In which of the following combination hybridisation of central atom `(**)` does not change ?

To solve the question, we need to analyze the hybridization of the central atom in each of the given combinations and determine if it changes or remains the same. Let's break down the analysis step by step. ### Step 1: Analyze H2O + CO2 1. **Identify the central atom**: In H2O (water), the central atom is Oxygen (O).

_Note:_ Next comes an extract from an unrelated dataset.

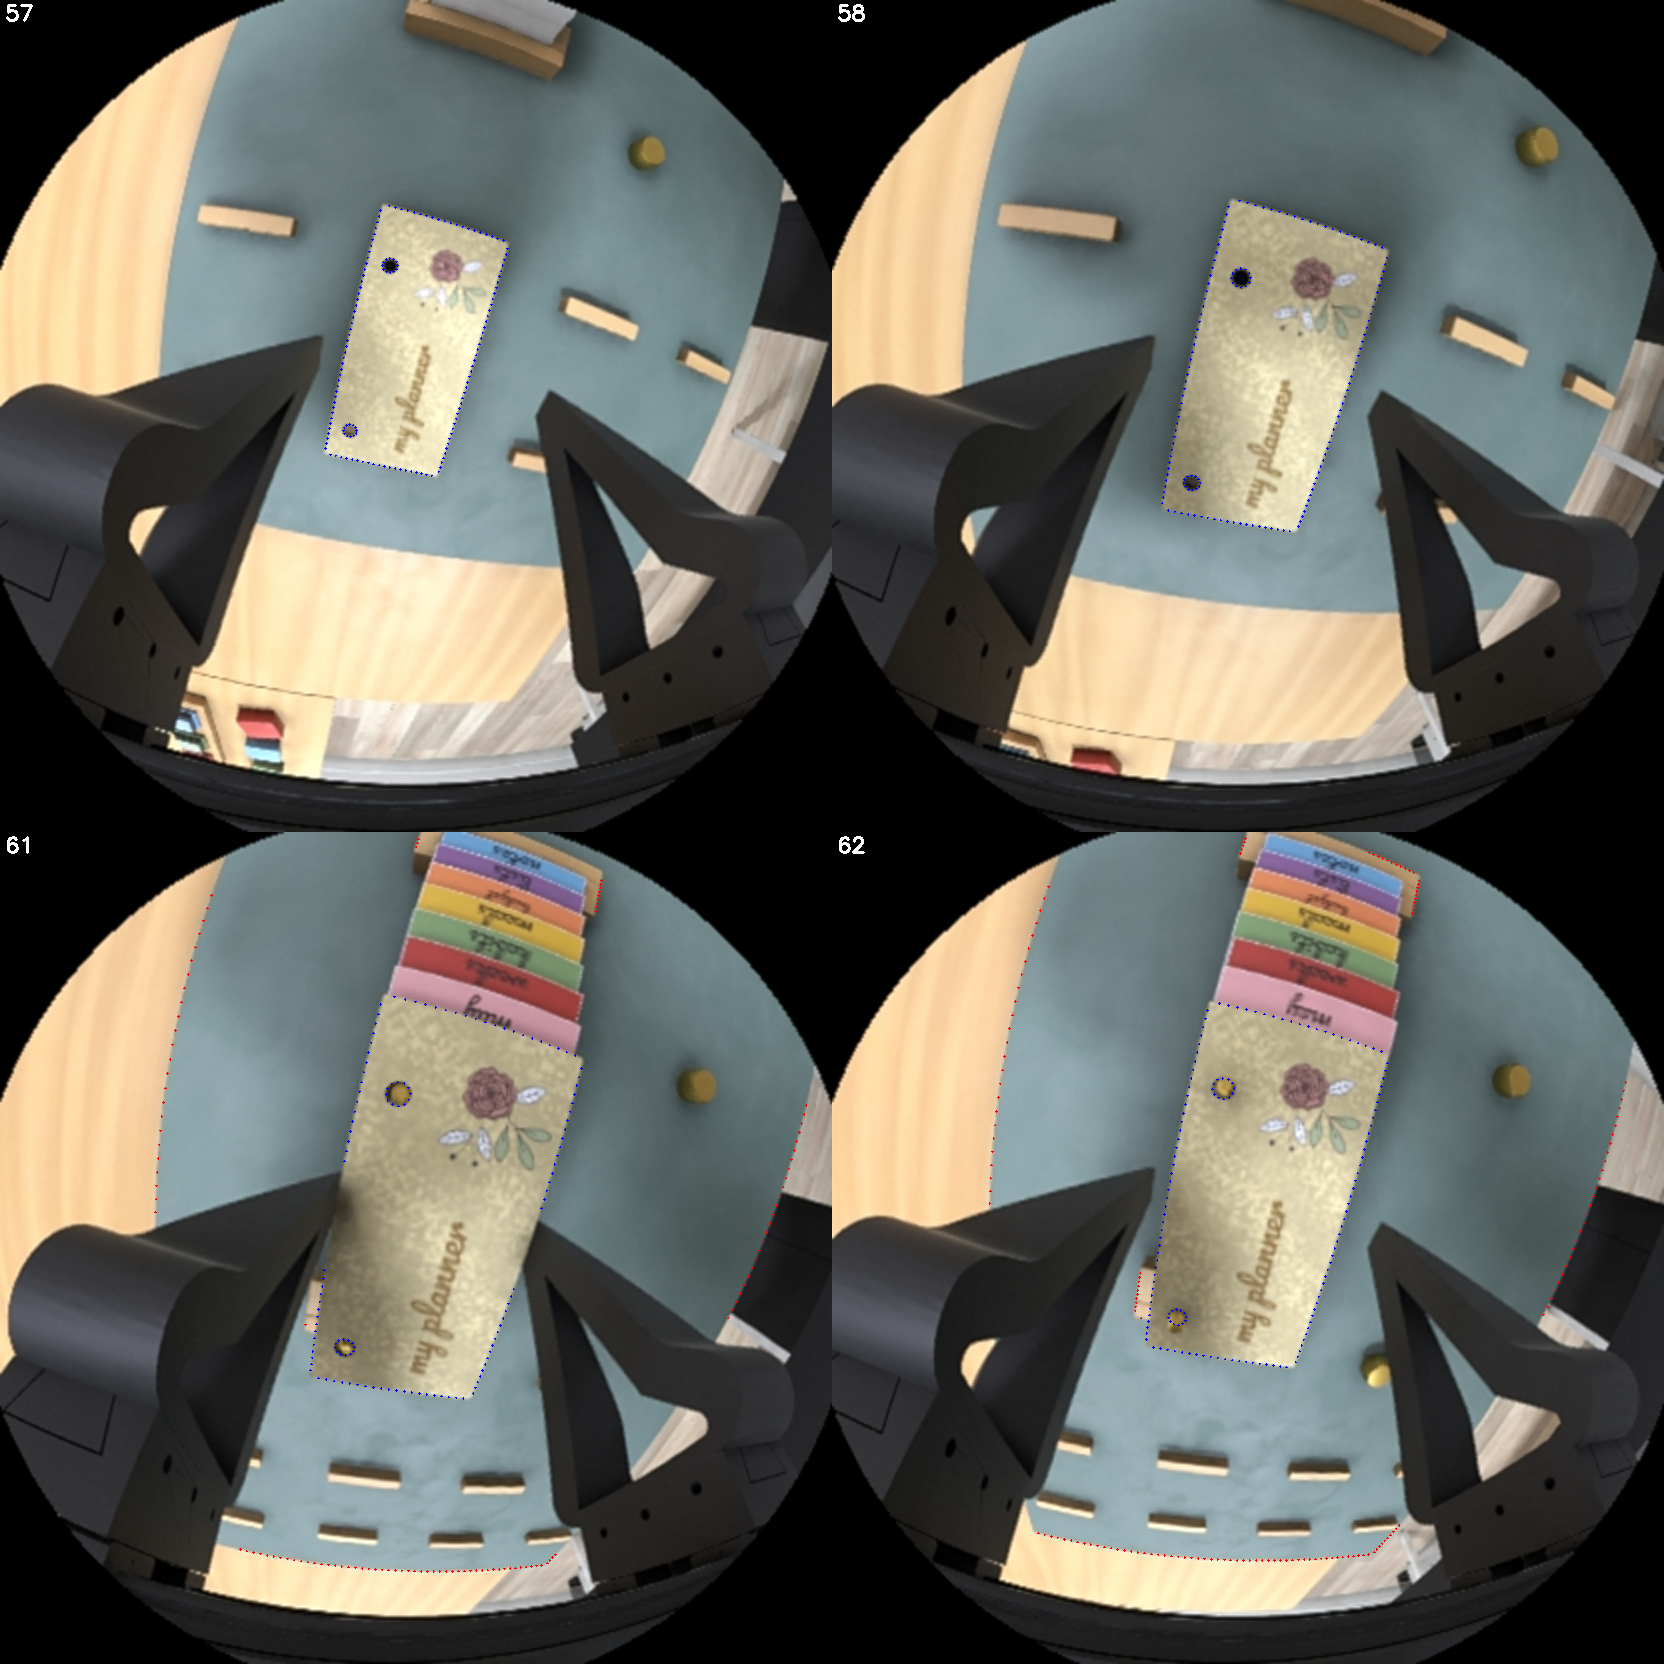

In CO2 (carbon dioxide), the central atom is Carbon (C). 2. **Determine hybridization**: - For CO2: - Valence electrons (V) = 4 (from C) + 0 (no lone pairs) = 4 - Bonds (B) = 2 (double bonds with O) - Hybridization = \( \frac{1}{2}(V + B) = \frac{1}{2}(4 + 0) = 2 \) → sp hybridization. - For H2CO3 (product): - Structure: C is bonded to 2 O atoms and 1 OH group. - Valence electrons (V) = 4 (from C) + 2 (from 2 O) + 1 (from OH) = 7 - Bonds (B) = 3 (single bonds with OH and double bonds with O) - Hybridization = \( \frac{1}{2}(7 + 3) = 5 \) → sp³ hybridization. 3. **Conclusion**: Hybridization changes from sp (in CO2) to sp³ (in H2CO3). ### Step 2: Analyze H3BO3 + OH⁻ 1. **Identify the central atom**: In H3BO3 (boric acid), the central atom is Boron (B). 2. **Determine hybridization**: - For H3BO3: - Valence electrons (V) = 3 (from B) + 3 (from 3 O) = 6 - Bonds (B) = 3 (single bonds with OH groups) - Hybridization = \( \frac{1}{2}(6 + 3) = 4.5 \) → sp³ hybridization. - For B(OH)4⁻ (product): - Valence electrons (V) = 3 (from B) + 4 (from 4 O) + 1 (from the negative charge) = 8 - Bonds (B) = 4 (single bonds with OH groups) - Hybridization = \( \frac{1}{2}(8 + 4) = 6 \) → sp³ hybridization. 3. **Conclusion**: Hybridization changes from sp³ to sp³ (remains the same). ### Step 3: Analyze BF3 + NH3 1. **Identify the central atom**: In BF3 (boron trifluoride), the central atom is Boron (B). 2. **Determine hybridization**: - For BF3: - Valence electrons (V) = 3 (from B) + 0 (no lone pairs) = 3 - Bonds (B) = 3 (single bonds with F) - Hybridization = \( \frac{1}{2}(3 + 3) = 3 \) → sp² hybridization. - For BNH3 (product): - Valence electrons (V) = 3 (from B) + 5 (from NH3) = 8 - Bonds (B) = 4 (3 from NH3 and 1 from B) - Hybridization = \( \frac{1}{2}(8 + 4) = 6 \) → sp³ hybridization. 3. **Conclusion**: Hybridization changes from sp² (in BF3) to sp³ (in BNH3). ### Final Conclusion - The only combination where the hybridization of the central atom does not change is **H3BO3 + OH⁻**. ### Answer The correct answer is **H3BO3 + OH⁻**.